Art Fix Friday: December 2, 2022

Blog Category:  Art Fix Friday
A black-and-white photograph of a light-skinned adult woman holding a newspaper with news about World War II. She wears a coat and her short, curly hair is caught in the wind.

For her first exhibition in France, Mickalene Thomas exhibits new works in conversation with Monet at the Musée de l’Orangerie in Paris. Mickalene Thomas: Avec Monet disrupts the history of French art which established the narrative that European art is white and puts Black women in the foreground: “The Black model was always present but was omitted from the conversation,” Thomas says.

One of Thomas’s works, Le Déjeuner sur l’herbe: Les Trois Femmes Noires avec Monet, a mixed-media composition, is a response to Claude Monet’s Le Déjeuner sur l’herbe. While Monet’s painting (itself a response to a work by the same title by Édouard Manet) shows light-skinned picnickers and sunbathers, Thomas positions Black women in the center. By celebrating her subjects’ beauty and joy, Thomas’s works in conversation with Monet’s paintings challenge the history of art and offer an alternative, positive representation for Black women.  

Front-Page Femmes

Artnews features six African American women artists who use quilting to tackle racism and sexism, including Faith Ringgold and Sonya Clark.

In the new building of the Art Gallery of New South Wales, more than half of the works exhibited are by women artists, an effort made to achieve greater gender parity.

A large abstract painting consisting of two canvases features colorful brushstrokes painted in a way that resembles a close-up of an Impressionist painting. The upper half of the painting is dominated by the color yellow, while the lower half has more blue tones. At second glance, the yellow color comprises not only yellow, but orange, lilac, and blue.
Joan Mitchell’s Wood, Wind, No Tuba, a two-panel painting from 1979; Credit Estate of Joan Mitchell, via The Museum of Modern Art, New York and David Zwirner

The New York Times reviews Joan Mitchell: Paintings, 1979-1985, an exhibition currently on view at David Zwirner Gallery.

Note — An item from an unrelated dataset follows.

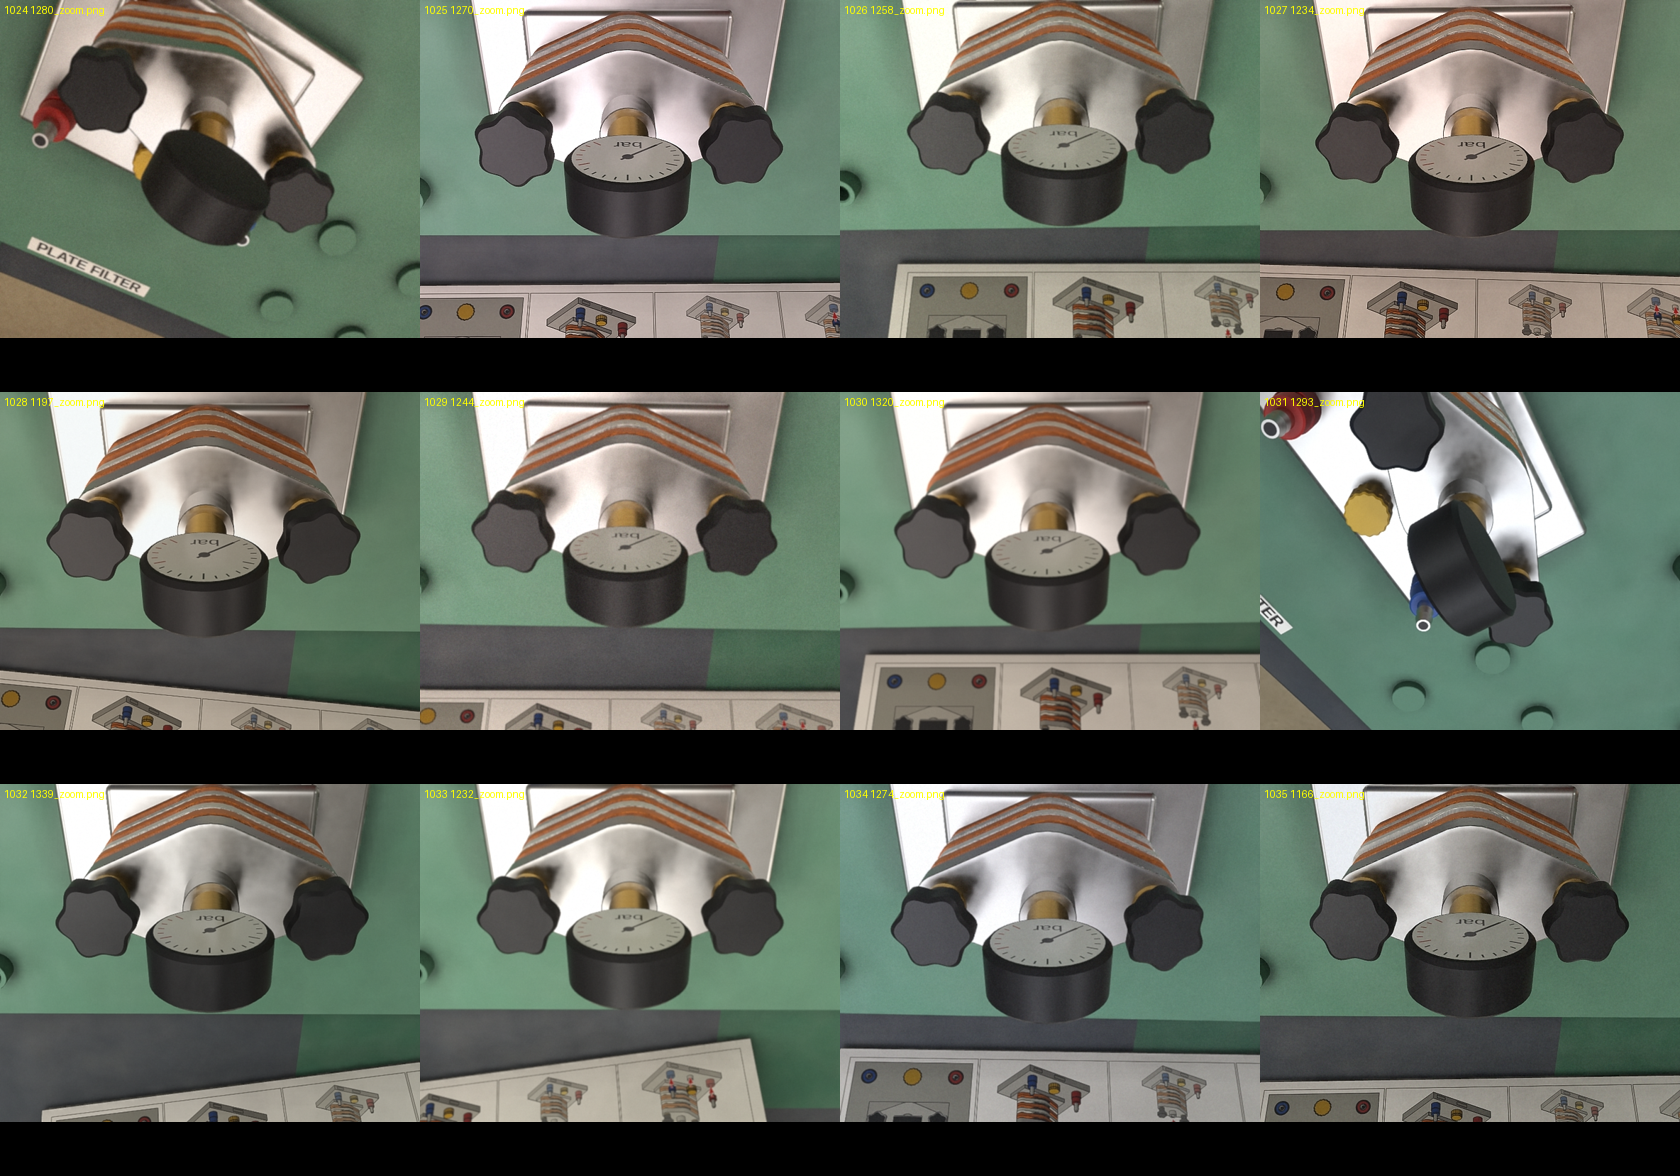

Three Women Artists: Expanding Abstract Expressionism in the American West highlights Elaine de Kooning, Jeanne Reynal, and Louise Nevelson’s time spent in the Texas Panhandle, and the appreciation for avant-garde art in Amarillo.

Art in America highlights the works of Diné (Navajo) women artists who are fighting for environmental justice.

A group of Iranian artists created a public artwork on New York’s Roosevelt Island called Eyes on Iran, inspired by the women’s rights protest movement in Iran.

Monica Bonvicini’s solo exhibition I Do You at the Neue Nationalgalerie in Berlin presents a feminist house of mirrors overpowering the masculine architecture of the museum.

Hyperallergic reviews the art of Suzanne Jackson, who combines painting and personal ephemera in her multidimensional works to evoke intimacy and memory.

Artnet interviews artist Sonia Gomes, the first living Afro-Brazilian female artist to have a monographic show at the Museu de Arte de São Paulo in 2018.

Shows We Want to See

In Alabama, the Montgomery Museum of Fine Arts presents Boundless, an exhibition including installations by Lillian Blades, Ashley V. Blalock, Olga Lah, and Melissa Vandenberg. These site-specific works extend into the galleries, playfully engaging the visitor to explore concepts like memory, identity, consumerism, and notions of home. On view through February 26, 2023.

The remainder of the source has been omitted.